MADISON — Legislative committees might be violating open-meeting law when their members vote by paper or e-mail ballots without advance notice or in public, according to a legal opinion from the Legislature’s research agency.

Wisconsin’s Legislature has no specific rule authorizing paper or e-mail ballots.

It is unclear how Wisconsin courts would rule on the issue because judges nationwide often refuse to tell their legislatures how to act, according to the legal opinion Friday from the Legislative Reference Bureau. The opinion does not carry the force of law.

A Dane County judge recently ruled the Joint Committee on Legislative Organization broke the open-meeting law when it voted by paper ballot to fire two administrators in 2003. That vote came without public debate or advance notice, Circuit Judge Richard G. Niess noted.

His ruling would need a state Supreme Court decision to make it a statewide precedent.

Senate committees took such votes 126 times last year, or on 22 percent of all items they considered before sending the issues to the full Senate.

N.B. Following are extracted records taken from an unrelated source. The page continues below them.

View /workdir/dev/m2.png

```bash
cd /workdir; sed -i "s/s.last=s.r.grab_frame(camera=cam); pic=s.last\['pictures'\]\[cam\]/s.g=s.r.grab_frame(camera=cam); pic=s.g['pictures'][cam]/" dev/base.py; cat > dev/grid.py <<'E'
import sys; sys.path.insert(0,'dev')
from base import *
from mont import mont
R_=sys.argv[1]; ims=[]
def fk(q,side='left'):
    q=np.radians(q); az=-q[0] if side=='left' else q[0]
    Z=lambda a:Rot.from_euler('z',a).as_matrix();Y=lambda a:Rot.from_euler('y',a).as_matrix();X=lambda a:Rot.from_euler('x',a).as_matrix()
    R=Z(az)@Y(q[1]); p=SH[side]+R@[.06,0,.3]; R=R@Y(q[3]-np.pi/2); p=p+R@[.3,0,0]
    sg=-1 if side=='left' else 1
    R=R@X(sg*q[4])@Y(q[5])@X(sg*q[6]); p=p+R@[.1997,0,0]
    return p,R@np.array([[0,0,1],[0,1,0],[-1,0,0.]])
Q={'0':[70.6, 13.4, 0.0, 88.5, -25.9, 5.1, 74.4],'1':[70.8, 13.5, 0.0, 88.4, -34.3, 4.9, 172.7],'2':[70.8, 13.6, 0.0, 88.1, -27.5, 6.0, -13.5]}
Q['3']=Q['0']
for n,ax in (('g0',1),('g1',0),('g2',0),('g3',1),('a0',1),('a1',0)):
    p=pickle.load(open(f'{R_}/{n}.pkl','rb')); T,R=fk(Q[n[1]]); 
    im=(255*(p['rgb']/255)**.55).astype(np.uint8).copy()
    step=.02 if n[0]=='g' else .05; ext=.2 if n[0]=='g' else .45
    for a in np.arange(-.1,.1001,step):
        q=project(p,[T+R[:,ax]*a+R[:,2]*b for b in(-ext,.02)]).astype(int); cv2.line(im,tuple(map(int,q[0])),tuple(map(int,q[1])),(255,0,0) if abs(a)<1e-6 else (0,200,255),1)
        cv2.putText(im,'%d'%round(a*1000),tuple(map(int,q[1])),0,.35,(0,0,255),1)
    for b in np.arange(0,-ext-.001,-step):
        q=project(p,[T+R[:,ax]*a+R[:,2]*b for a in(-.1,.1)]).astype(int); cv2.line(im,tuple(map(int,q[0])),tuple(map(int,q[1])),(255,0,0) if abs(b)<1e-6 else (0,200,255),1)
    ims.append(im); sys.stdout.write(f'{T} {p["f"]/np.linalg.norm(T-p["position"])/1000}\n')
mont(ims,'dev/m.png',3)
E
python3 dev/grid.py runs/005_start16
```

Senate Democratic Leader Judy Robson, D-Beloit, has asked Republicans who control the Legislature to stop letting Senate committees vote by paper or e-mail ballots.

Committee leaders say paper and e-mail ballots are convenient, and their results eventually are made public.

Wisconsin’s open-meeting law generally requires governmental bodies to meet in public with advance notice of the topics they plan to consider.